Likewise, one cannot overstate the importance of Theresa Williams’s narrative voice over the course of the story. By the end of the novel, you feel as though through flipping the pages you have opened a window to the author’s soul, illuminating in feelings rather than words what it is like to experience that depressing emotional wall between oneself and one’s lover. Although she deals with much of the same angst and sexual aggravation as Roth, Williams takes a dramatically different approach to resolution. While Portnoy is perfect for musing about your messed-up life, Hurricanes will serve to remind you just how miserable the search for a soul mate can be.

Bottom Line:
You will probably like this book if you are:
- Recently broken up from a dysfunctional relationship
- Habitually wistful
You may want to reconsider if you are:
- A guy who actually goes to final clubs

Child of Fortune
By Norman Spinrad

Haven’t done LSD in a while? Here’s an alternative: Child of Fortune is a surrealistic ride through a girl’s coming of age in a dystopian future. It is beautiful in every regard. It's difficult to keep my personal preference for this book over the others from showing, so I just won’t fight it. To prove that I am not the only one who enjoyed it, I offer one of the few opinions of the Associated Press with which I cannot disagree: “The book can be succinctly described as “Alice in Wonderland meets Timothy Leary as they explore the Kama Sutra at Finnegan’s Wake.” That just about says it.

Stream-of-consciousness writing style in a practically psychedelic future world during the time of “Humanity’s Second Spacefaring Age” would seem to inherently distance the plot from the reader, but in a beautiful bit of Vonnegutian storytelling and characterization, it doesn’t. Of the three works here, Child is the only one in which the characters truly drive the outside action, oddly giving it the most traditional (if it can be given that name) story arc while maintaining the most otherworldly setting.

Though the book is nearly five hundred pages, you'll fly through it if you have any love for science fiction. The story is at once sober epic of exploration and coming-of-age, and a comedic tale of youth and interstellar travel. The sexual aspect is prominent, but rather than defining the work, it is incorporated smoothly into an expression of society as a whole (what a concept!). The work combines mind-bending locales (such as a planet with only a local reality or another whose flora develops a symbiotic relationship with its human inhabitants) with equally foreign conceptions of social graces, human interactions, and the meaning of life. Compared in scope to A Clockwork Orange, the story plays like a hallucination that lasts just long enough to leave you reeling from a redefinition of sex, love, and society.

Bottom Line:
If you liked Brave New World even a little bit, you should get this book. And if you haven’t read Brave New World? Well, you should probably get on that.

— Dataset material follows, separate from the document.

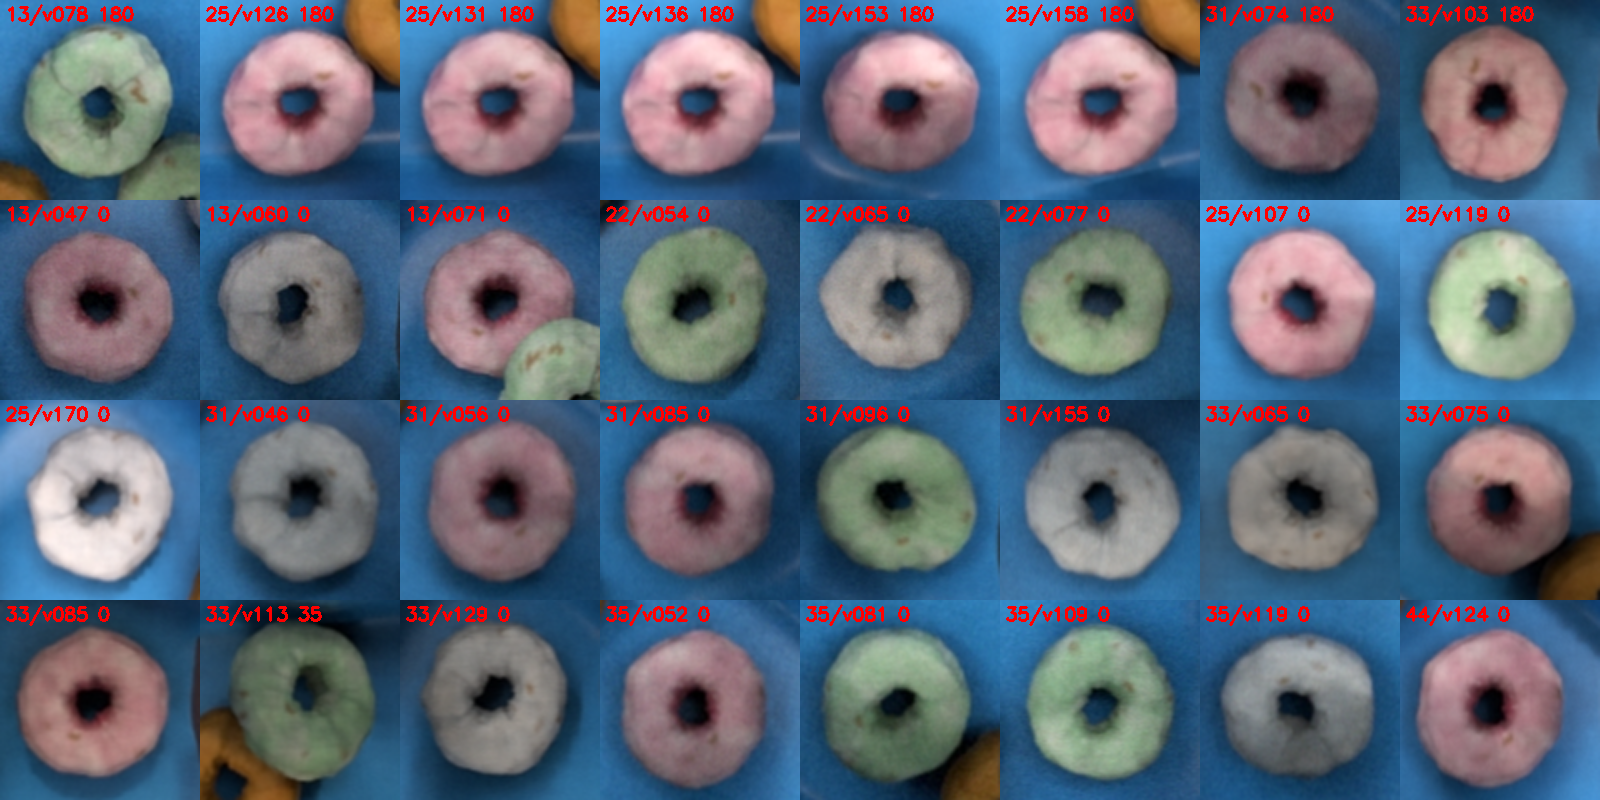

Bonus Pick: The Real Animal House
By Chris Miller

A member of the Alpha Delta Phi at Dartmouth in the mid ’60s, Chris Miller has composed a series of generally true stories about the fraternity that inspired the movie Animal House. Definitely not for the faint of heart, but definitely worth a look if you want to know just how depraved the Big Green was during the time of peace, love, and flower power. Happy reading!